Communities of color often share their neighborhoods with belching smokestacks, toxic waste dumps and polluting factories. The federal government has long ignored the commonplace environmental racism of building these dangerous facilities in minority communities.
Local community groups, environmental advocates and academics have charged for decades that the Environmental Protection Agency (EPA) has turned a blind eye to the disproportionate placement of industrial polluters in low-income and minority neighborhoods. A case in Flint, Michigan has crystalized this widespread environmental injustice. On the last full day of the Obama administration, the EPA finally admitted what the environmental justice movement has long known, that the siting of a polluting power plant in Flint was discriminatory. It was a civil rights case that dated back a quarter century.

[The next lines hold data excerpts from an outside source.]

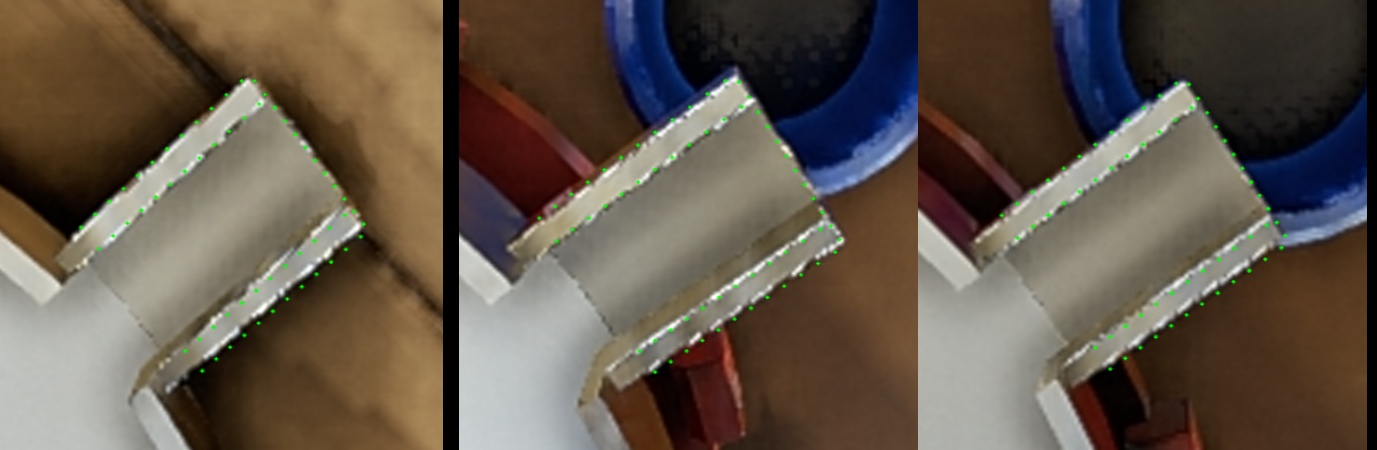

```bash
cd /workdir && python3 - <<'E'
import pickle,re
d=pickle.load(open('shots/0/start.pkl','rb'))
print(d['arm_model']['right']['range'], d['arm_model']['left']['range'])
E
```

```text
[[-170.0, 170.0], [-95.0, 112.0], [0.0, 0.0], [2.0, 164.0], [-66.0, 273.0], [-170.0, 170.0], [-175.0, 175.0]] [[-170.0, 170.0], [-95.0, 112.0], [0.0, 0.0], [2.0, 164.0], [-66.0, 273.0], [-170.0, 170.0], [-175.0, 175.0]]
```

In 1992, the Genesee Power Station first applied for a permit to build and operate a wood-burning incinerator in a predominantly low-income and African-American community in Flint. Residents promptly filed an environmental civil rights complaint with the EPA, citing concerns over the local release of toxic pollutants as well as racial discrimination and the use of intimidation tactics during Michigan’s public hearings on the proposed power plant.
The Reverend Philip Schmitter, who was part of the Genesee complaint from the beginning, said it was clear that Michigan was discriminating against black residents and believes that if the EPA had taken action earlier, the city's ongoing lead drinking water crisis may have been avoided. The EPA’s finding of environmental racism in the Genesee complaint references Michigan’s admitted failure to provide Flint’s African-American residents the “same degree of protection from environmental and health hazards as that provided to other communities” in the water crisis.
Title VI of the Civil Rights Act of 1964 prohibits anyone receiving federal funds (including state environmental agencies) from discriminating based on race, color, religion, sex or national origin. EPA has been strikingly slow in enforcing the law — the Genesee case is only the second finding of discrimination ever since 2011. A 2016 U.S. Commission on Civil Rights report found that the EPA dismissed 90 percent of all complaints and routinely missed regulatory deadlines by years.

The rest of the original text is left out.